Se sabía que la vice no iba a proclamar a ningún candidato. Sin embargo, la disposición del escenario permitió sacar algunas conclusiones que los afiches que aparecieron inmediatamente después del acto, donde se la ve junto a Eduardo “Wado” de Pedro, confirman que es el “hijo de la generación diezmada”, favorito de la vice. Desde el Patria, se animan a repetir lo que parece una realidad “ella eligió morir en la propia, con las botas puestas y rodeada de los suyos”. Y al mismo tiempo advirtieron: “Cuidado que si dentro de Juntos por el Cambio se siguen sacando los ojos y jugando para nosotros, puede pasar cualquier cosa”.
La referencia no es errónea. Las peleas, los pases de factura y las mezquindades de la oposición han convertido –lo que hace seis meses era una victoria segura– en una elección con final abierto. La polarización ha dejado de existir en cuanto a la intención de voto. La irrupción de los libertarios sigue siendo una variable que, aunque difícil de predecir en su anclaje final en la realidad, le quita votos y previsibilidad a casi todos.

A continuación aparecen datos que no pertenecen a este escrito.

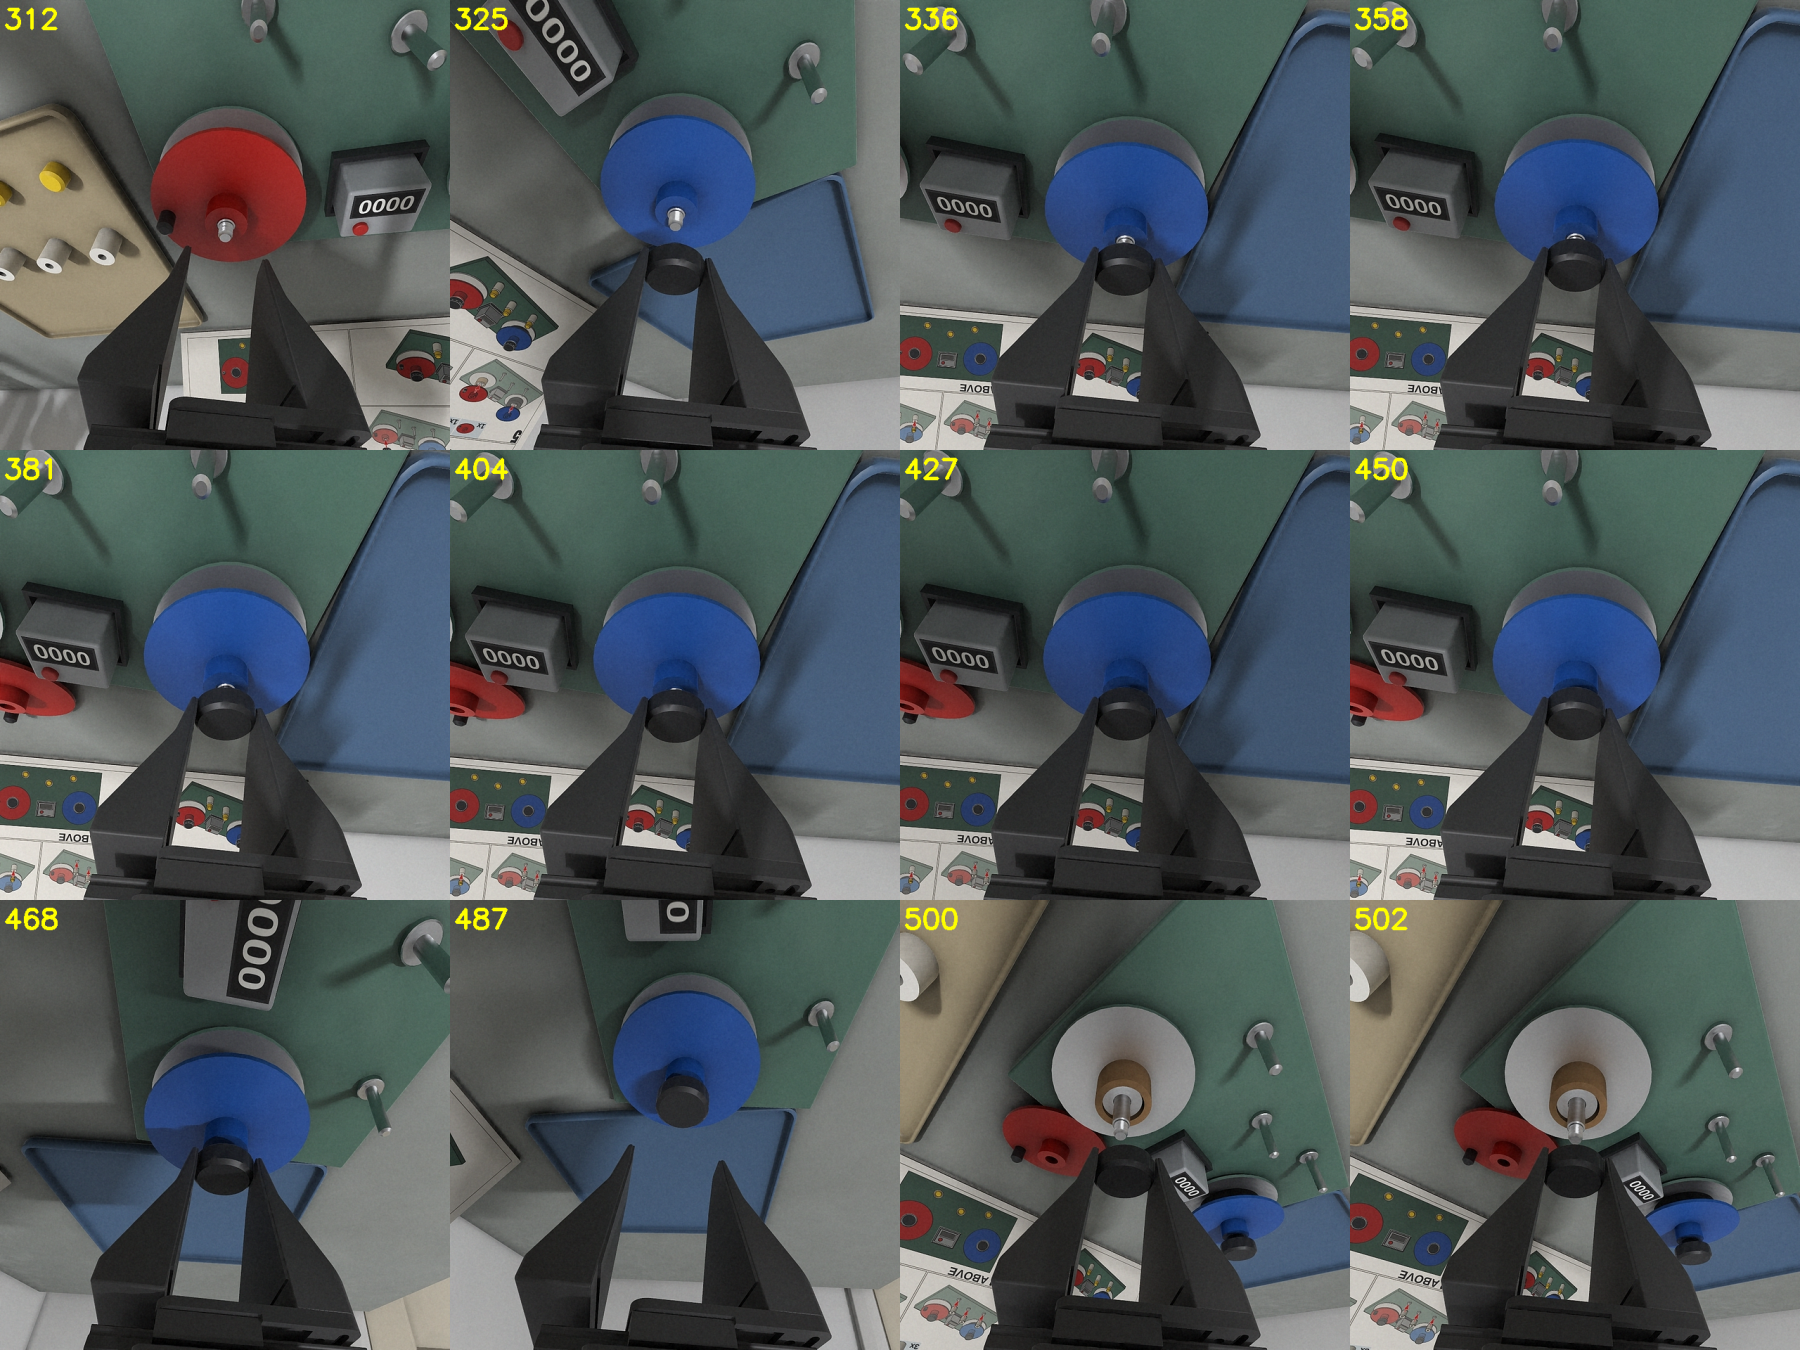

En No tan Juntos por el Cambio, las principales críticas son hacia los oficialismos que ellos mismos ponen en tela de juicio ante la dicotomía “continuidad” o “cambio”. Horacio Rodríguez Larreta es el blanco de las críticas dentro del espacio. Las encuestas lo muestran como un exponente de la “continuidad” por su falta de identidad y de definición en sus propuestas. No son pocos los dirigentes del espacio que empiezan a sentirse incómodos con su carencia de asertividad y contundencia. En el rincón de Patricia Bullrich celebran el presente de su competidor como si fuera una victoria propia. Hasta los líderes del radicalismo se animan a volver a soñar con un candidato propio. No hay posibilidades de acuerdo. Las ansias de poder han empujado a todos a una PASO, cuya principal característica no será la competencia, sino la cantidad de heridos que pueda dejar en el camino.
Cuando el poder nubla la visión de los dirigentes, la racionalidad queda en segundo plano. Aún, cuando entre las opciones más realistas, asoma la posibilidad de perderlo todo.